Miles and Miles From Orlando

Mike Gogulski.jpg
Up to 15 million people around the world may be considered "stateless". That is, having not having any official state record of their status as citizens, nor any official nationality. This usually happens because of ethnic strife or political conflict resulting from a collapse of the state's ability to function. The UN's arm that deals with refugees and statelessness, UNHCR (UN High Commissioner for Refugees) focuses its energy almost entirely on building or re-building those connections between states and individuals. Numerous committees are setup to end statelessness and naturalize stateless people into states or institutions that will keep them under the protection of a state. But what about political asylees who decide to renounce their state citizenship and do not wish to re-enter the life of state citizenry? One blogger and English-Slovak translator from Orlando, Mike Gogulski, is doing just that.


While currently living in Bratislava, Mike plans to renounce his status as an American citizen and become a stateless person in political protest against war for empire and what he sees as an "express train" to police dictatorship in the United States. With their “anthems blaring” and the complicit American masses “cheering it on”, Mike sees no reason as to why he should be considered a member of the American imperialist system. Since the invasion of Iraq, dozens of American GI war resisters have sought asylum in Canada, but few if any civilians have renounced their citizenship as an act of political protest. Here is what Mike says on his blog nostate.com about the decision.

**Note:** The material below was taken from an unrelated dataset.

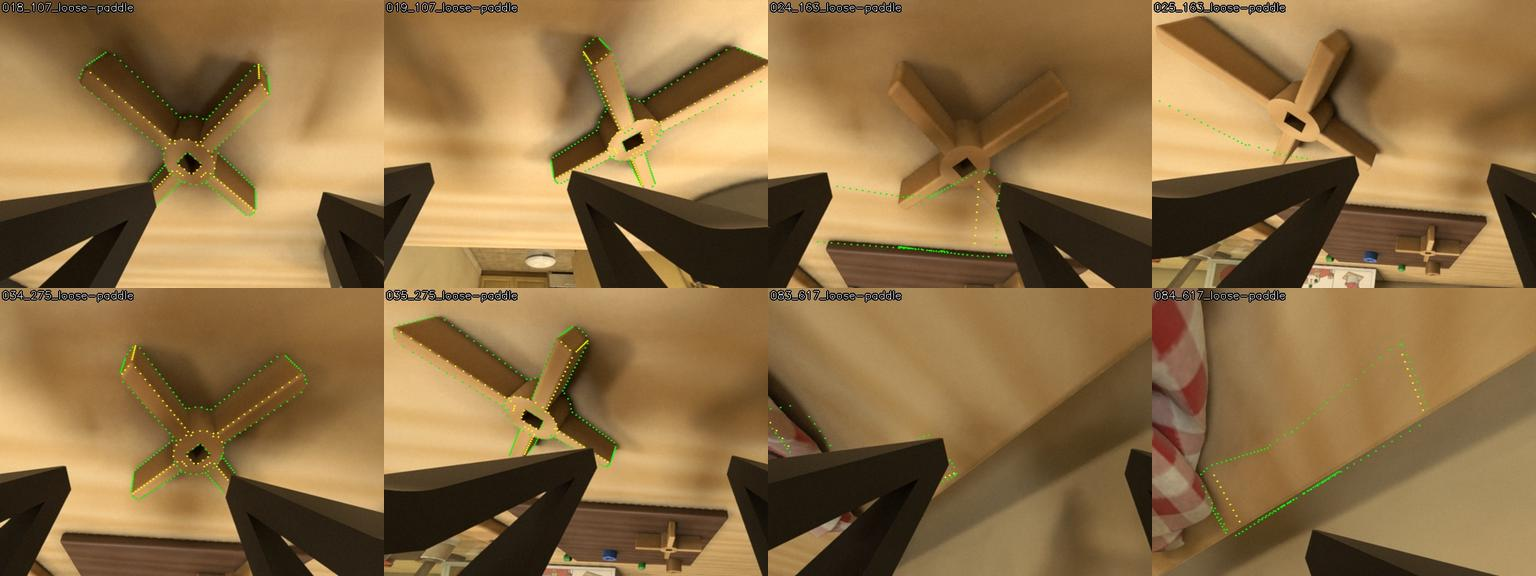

"I had told myself as long as two years ago that I would renounce when the US attacked Iran, exploded a nuclear weapon, deployed a bio-weapon, declared martial law, annexed a territory or canceled an election. I became very involved for that reason in watching the news closely for signs that any of those eventualities might be approaching. In doing so, however, I’ve come to the realization that I need no more justification."


This possibility raises all sorts of practical questions regarding the leap. How will he participate in the economy? How will he get from place to place? And, if he becomes stuck in an airport for several years as Iranian refugee Mehram Nasseri once was, will he at least have Internet access?

Let's take you through the process. Assuming that the US government approves his renunciation by issuing him the Certificate of Loss of Nationality of the United States, Gogulski's renunciation will in fact render him “stateless”. He will not be a citizen of the US, a citizen of Slovakia, nor have citizenship under the EU. He will simply be a person without a state.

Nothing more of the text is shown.